Desperation causes the Athsheans to retaliate against their captors, abandoning their strictures against violence. In defending their lives, they endanger the very foundations of their society. Every blow against the invaders is a blow to the core of the Athsheans’ culture.

And once the killing starts, there is no turning back.

(Winner of the 1973 Hugo award for Best Novella, and nominated for many others, The Word for World is Forest is part of Le Guin’s ‘Hainish Cycle’. It explores a future history of Earth and pacifistic ideals in its depiction of violence, colonialism and resistance.)

2 editions

The title is the best part

2 stars

A parable of racism and colonialism, in which the different “races” are humans and several different alien civilisations, including the peaceful Athsheans, who are obviously meant to resemble an idealised, primitive-yet-wise indigenous people. Unfortunately, the effect of this is to suggest that there are essential, innate differences between “races”, and that these differences underpin racism.

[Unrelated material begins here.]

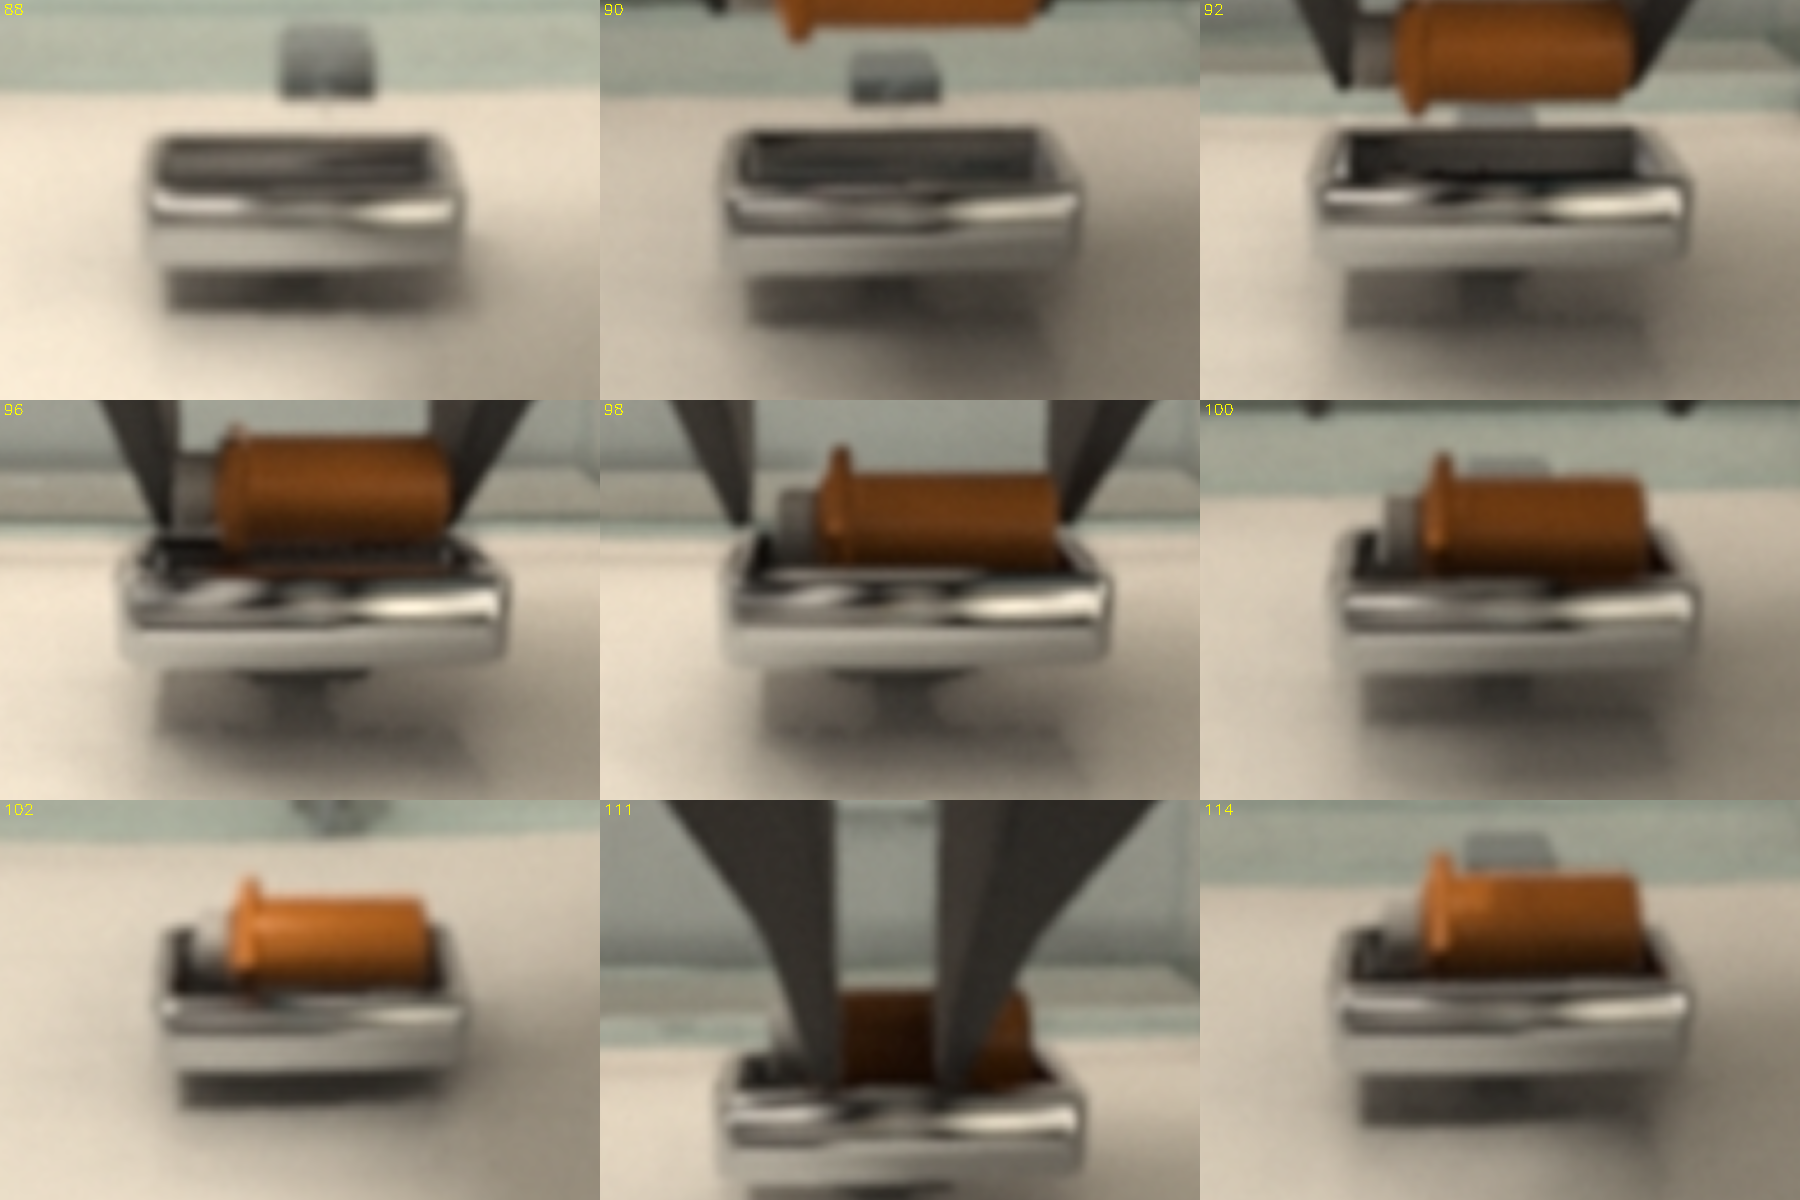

The Athsheans resist human colonisation and in the process learn to kill (humans, as well as each other). Le Guin implies that they really had no history or narrative before this point, as if contact with humans represents the start of their history. It’s weird and Eurocentric and quite un-self-aware. The narrative switches perspective between an evil coloniser, a good scientist and a good Athshean, and Le Guin’s depiction of the evil coloniser’s perspective is scarily accurate, though also rather easy for the reader to condemn (because he’s so bad). The actual prose is great …

Review of 'Word for World Is Forest' on 'Storygraph'

3 stars

I love Le Guin's writing but don't think this is up with her best. It's a very angry novella; raging against conolialism (obviously inspired by the Vietnam war). From the author's note at the beginning it sounds like it was written in a rush and that means the characters are one dimensional (especially the villain) and there isn't much structure to the story. The Athsean's dream culture is interesting though, and the final downbeat message is important.